Sunday, August 17, 2014

Review: Elkin's Book on Slavery


WHAT WE WRITE AS HISTORY

Sherman telegraphed Grant in 1864 that he could make Georgia howl.* Not just Georgia, but the entire South has been howling for a hundred and fifty years. Southern history is unlike that of the rest of the USA. Our whites have had to deal with a resounding military defeat and the loss of their dream of nationhood. Our blacks have had to come to terms with the crippling effects of slavery.

Researching historical background has been one of the pleasures of writing my books. In bringing to print my fourth antebellum novel, I’ve decided not to include a selected bibliography, in part because one was printed in a previous novel, Master of Westfall Plantation. However, two of the books I read as resources while writing this latest novel (Westfall, Slave to King Cotton) should have been mentioned, for they altered my thinking. 

A VIEW ON THE HISTORY OF SLAVERY

Slavery, A Problem in American Institutional and Intellectual Life, written by historian Stanley M. Elkins, was first published in 1959. The book aroused so much controversy that Elkins published an essay in response in 1971. An understanding of slavery, if anything, has grown more difficult with time, for historians are having to grapple with current black culture and its influence on interpretations of history. (I don’t want to inflame the issue, but the idea that blacks alone have the authority to write their history does injury to freedom of thought.)


Historians have belabored the fact that slavery was unjust and wrong. 
Elkins attempted to expand the discussion.

Elkin’s motive for pursuing a study of slavery was to “break the grip of the old argument … of ‘right’ and ‘wrong’” which permeated historic thought. He wanted to get beyond what was obvious—that slavery was brutal and inhumane. “On those terms, I felt, the debate had been settled,” wrote Elkins. Strange as it may seem, his presumption about what was obvious and settled still isn’t so obvious to some Southern laypersons. I’ve been told more than once, in response to my novels, that “there were good owners of slaves” as if the exception proved a rule. But this is getting off the point. 

At the time he wrote the book, Elkins saw scholarship on slavery as staid and governed by the moral ethos of denouncing it as evil. He pursued a more innovative approach. His book compares the practice of slavery in the antebellum South with that in South America. By comparison, our laws, customs, and institutions (including the churches) created a more massive consistency than existed elsewhere.
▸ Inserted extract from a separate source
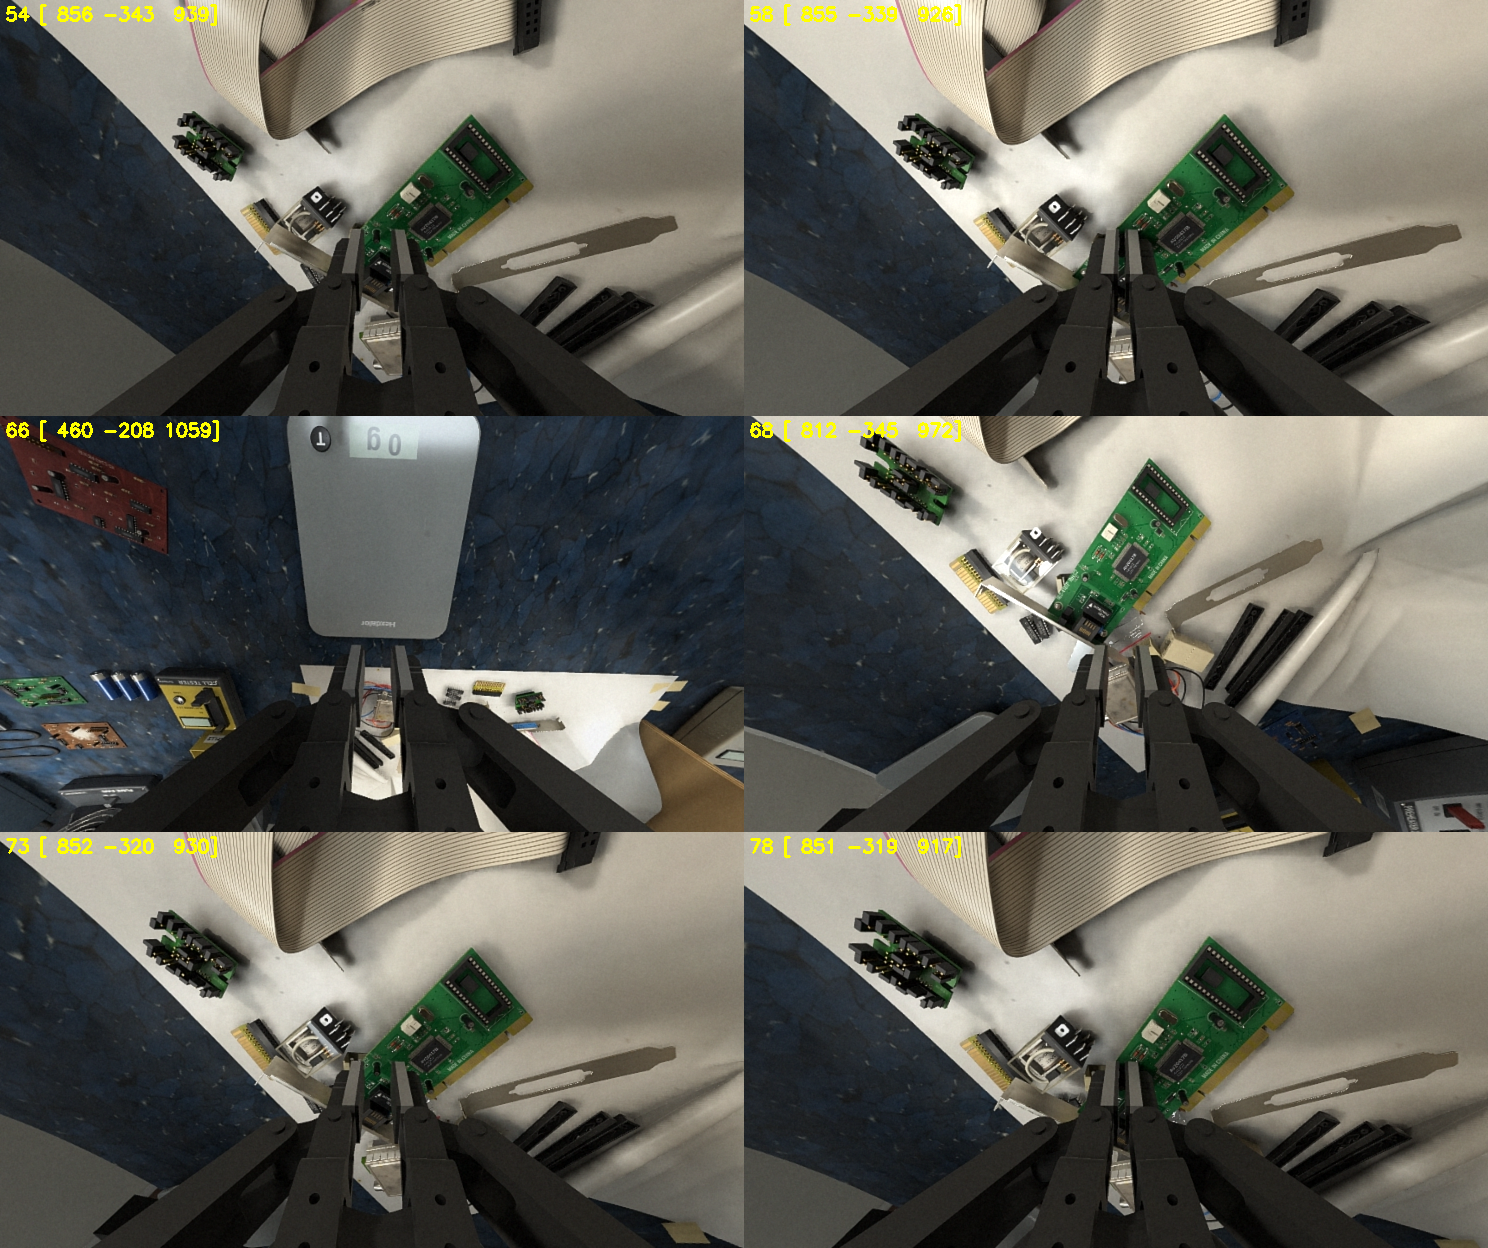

This in turn united the antebellum South behind slavery creating a closed system more repressive and severe than elsewhere (excepting islands such as Barbados, which wasn’t part of his study).

HALF-HEARTED ABOLITIONISTS

The Northern abolitionist didn’t escape institutional influences which limited their objectivity in dealing with the issue of slavery. Sadly, blacks suffered at the hands of the North as well. Fire breathing abolitionists abandoned slaves who had been freed after the war and did little to nothing to help them adjust in a difficult situation.

What Elkins seems to say in his book is what I’ve come late to understand—that our culture has an immense and invisible influence over our personalities and character. It takes an exceptional mind to recognize dishonest beliefs we have inherited.

There is too much to consider in Elkins’s book to do it any justice. It is academic but not given to the usual academic verbiage. Worth a read if you’re interested in slavery.

I’ll talk about the other book at another time. The Slave Power, Its Character, Career, and Probable Designs was written by John E. Cairnes in 1862. It is unforgiving in describing the political leadership of the Old South. 

*Portion of Telegram Sherman sent to Grant October 9, 1864:
Until we can repopulate Georgia it is useless to occupy it, but utter destruction of its roads, houses, and people will cripple their military resources. By attempting to hold the roads we will lose a thousand men monthly and will gain no result. I can make the march and make Georgia howl. We have over 8,000 cattle and 3,000,000 pounds of bread but no corn, but we can forage the interior of the state.